Leila let a cup and saucer crash down onto the tray. "Oh God. What did you find out?"

"Not a thing. I'm not going to open the cabinet, and
I'll give the key back to you if Beatrice turns up. I'd
just be more comfortable keeping it in the meantime."

Leila dug into the deep pocket of her baggy black silk pants and
drew out a fist-sized bundle of keys. She flipped through it, unhooked
a cheap-looking key, and handed it to Kate. "There's
nothing much in there. Her sketch pad and box, a few clothes, odds and
ends."

"It's good of you to let her use it."

Leila actually blushed. "Yes, well, I've been there
myself, and she's getting too old to live out of plastic
bags."

Kate opened her mouth to ask if Beatrice slept here occasionally,
then closed it again. Time enough for questions that might compromise
the insurance and zoning. She merely wrote out a receipt, pocketed the
key, thanked Leila, and went back out to her car.

In the Homicide room, at her desk, on that Friday night, Kate sat
for a long time and stared at the telephone. She did not want to pick
it up. She wanted to go home and rub Lee's back or watch some
inane musical video or listen to Lee's voice reading from a
novel. She did not want to make these telephone calls because she was
afraid of what she was going to learn, and when she learned it, she
knew whom she would blame.

Kitagawa and O'Hara came in then, speaking in loud voices, and
in order to avoid having to talk to them she picked up the receiver and
tucked it under her ear. She began to look up the telephone numbers and
then made her calls.

After the fifth call, a faint hope began to stir: Maybe she had been
wrong. Alarmist. But the optimism was premature: At the seventh morgue,
this one in Santa Cruz, they had a Jane Doe, Beatrice's size,
Beatrice's age, with Beatrice's hair and eye color.
She'd been found four days ago up in the hills, by hikers. Dead
at least three days before that. Not pretty. Sure, there'd be
someone there all night.

Kate sat and rubbed her eyes, hot and gritty and wanting nothing but
to close for a long time. Too late to phone Lee, let her know she
wouldn't be in? Yes, it really was. Lee used to sleep very
little--four, five hours a night. Now she needed eight hours, or
she ached. Sometimes took a nap. Why are you thinking about that? Kate
asked herself. Christ, this is a shitty job.

Phones had been ringing on and off. Now Kate heard her name called, and she automatically picked up the receiver.

"Martinelli. Oh, Al, thanks for calling. Sorry to wreck your
weekend. Yeah, she disappeared, but I think I found her. The Santa Cruz
morgue. Yeah, I know. I'm going down to see her. Want me to call
you from there? You don't have to come. You're sure? You
promise Jani won't hate me? Well, leave her a note, maybe
you'll be back before she wakes up. I'll leave now. Right.
Bye."

It was like old times, driving a sleeping Al through the rain into
the Santa Cruz Mountains. This time, however, their goal was not the
forest site of three murdered children, their first case together a
year earlier, but the sterile, temporary repository of one elderly
woman.

When Kate rolled to a stop and pulled on the parking brake, Al woke
up, ran his hands over his face, and bent forward to look at the
windshield. "It's deja vu all over again," he
commented.

"How about next year, come March, we arrange a case that takes us to Palm Springs or something?"

"I'll put in a voucher for it tomorrow. Do you know where--"

"Through there."

Into the cold, inhuman space that smelled of death, up to the body, leaning over the gray face: Yes. Oh yes: Beatrice Jankowski.

"I hadn't realized how old she was," Kate said bleakly.

"She had false teeth," commented the morgue attendant.
"Taking them out makes anyone look shriveled up. Is her family
going to want her shipped, do you know?"

"I don't know if she had a family."

"We'll hang on to her for a while, then."

"Do you have a copy of the autopsy report?" Al asked.

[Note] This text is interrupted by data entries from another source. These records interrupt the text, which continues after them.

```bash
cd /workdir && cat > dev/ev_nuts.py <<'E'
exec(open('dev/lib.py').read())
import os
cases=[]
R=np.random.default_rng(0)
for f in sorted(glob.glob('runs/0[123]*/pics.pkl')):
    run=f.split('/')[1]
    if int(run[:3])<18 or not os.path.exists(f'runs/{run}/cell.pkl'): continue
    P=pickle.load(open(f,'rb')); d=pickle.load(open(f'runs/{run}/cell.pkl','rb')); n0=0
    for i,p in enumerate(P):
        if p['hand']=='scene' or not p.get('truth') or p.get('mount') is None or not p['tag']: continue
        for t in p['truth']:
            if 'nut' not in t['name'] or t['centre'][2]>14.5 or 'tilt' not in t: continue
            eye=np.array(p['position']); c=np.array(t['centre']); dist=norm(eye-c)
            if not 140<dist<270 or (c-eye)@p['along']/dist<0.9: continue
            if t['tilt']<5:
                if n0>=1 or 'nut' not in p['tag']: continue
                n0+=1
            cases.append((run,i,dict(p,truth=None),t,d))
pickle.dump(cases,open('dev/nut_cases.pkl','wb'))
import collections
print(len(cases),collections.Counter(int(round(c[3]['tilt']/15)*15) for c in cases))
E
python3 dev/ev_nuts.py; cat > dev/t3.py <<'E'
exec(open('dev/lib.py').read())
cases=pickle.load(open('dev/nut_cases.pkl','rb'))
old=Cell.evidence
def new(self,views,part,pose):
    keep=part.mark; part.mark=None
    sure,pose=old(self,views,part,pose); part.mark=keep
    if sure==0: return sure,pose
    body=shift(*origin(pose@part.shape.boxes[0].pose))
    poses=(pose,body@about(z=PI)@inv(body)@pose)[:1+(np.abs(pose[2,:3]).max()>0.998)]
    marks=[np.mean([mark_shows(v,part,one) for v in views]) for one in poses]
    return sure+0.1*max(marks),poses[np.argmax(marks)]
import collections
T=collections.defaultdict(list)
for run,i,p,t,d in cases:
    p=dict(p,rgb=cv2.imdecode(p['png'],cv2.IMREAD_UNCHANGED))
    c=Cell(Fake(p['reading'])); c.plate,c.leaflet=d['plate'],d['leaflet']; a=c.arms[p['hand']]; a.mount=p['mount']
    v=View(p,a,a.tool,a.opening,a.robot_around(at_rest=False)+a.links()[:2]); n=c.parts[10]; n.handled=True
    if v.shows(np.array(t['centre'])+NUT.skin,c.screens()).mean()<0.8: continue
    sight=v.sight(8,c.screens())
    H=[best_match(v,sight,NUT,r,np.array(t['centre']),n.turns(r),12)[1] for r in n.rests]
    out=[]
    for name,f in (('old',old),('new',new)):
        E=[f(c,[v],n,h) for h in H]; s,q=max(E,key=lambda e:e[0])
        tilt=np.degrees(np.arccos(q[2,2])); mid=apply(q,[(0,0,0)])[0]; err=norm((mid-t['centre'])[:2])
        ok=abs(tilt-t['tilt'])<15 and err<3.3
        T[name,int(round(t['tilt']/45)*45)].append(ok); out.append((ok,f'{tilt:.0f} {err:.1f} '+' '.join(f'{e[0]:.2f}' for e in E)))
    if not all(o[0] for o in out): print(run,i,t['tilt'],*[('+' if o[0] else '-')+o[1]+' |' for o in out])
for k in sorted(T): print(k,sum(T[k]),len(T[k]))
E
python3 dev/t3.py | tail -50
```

"I don't think so. You'd have to check with the
investigating officer. I think that was Kent Makepeace. I can tell you
it was homicide." He reached down and turned Beatrice's
head to one side, revealing the damage beneath the clotted gray hair on
the right side of her skull, between the ear and the spine.
"Somebody hit her, hard."

TWENTY-FIVE

 

Many of his acts will seem grotesque and puzzling to a rationalistic taste.

The mere fact that an identity had been given to a body in the
morgue hardly justified rousting the investigating detective out of his
bed at four o'clock on a Saturday morning. Even Al Hawkin had to
admit that. So he and Kate found an all-night restaurant and ate bacon
and eggs in an attempt to fool their bodies into thinking it was a new
morning rather than a too-long night, and at six they made their way to
the county offices. At 6:30, Hawkin succeeded in bullying an underling
into phoning Makepeace. At seven o'clock, they were in his office
being shown the case file.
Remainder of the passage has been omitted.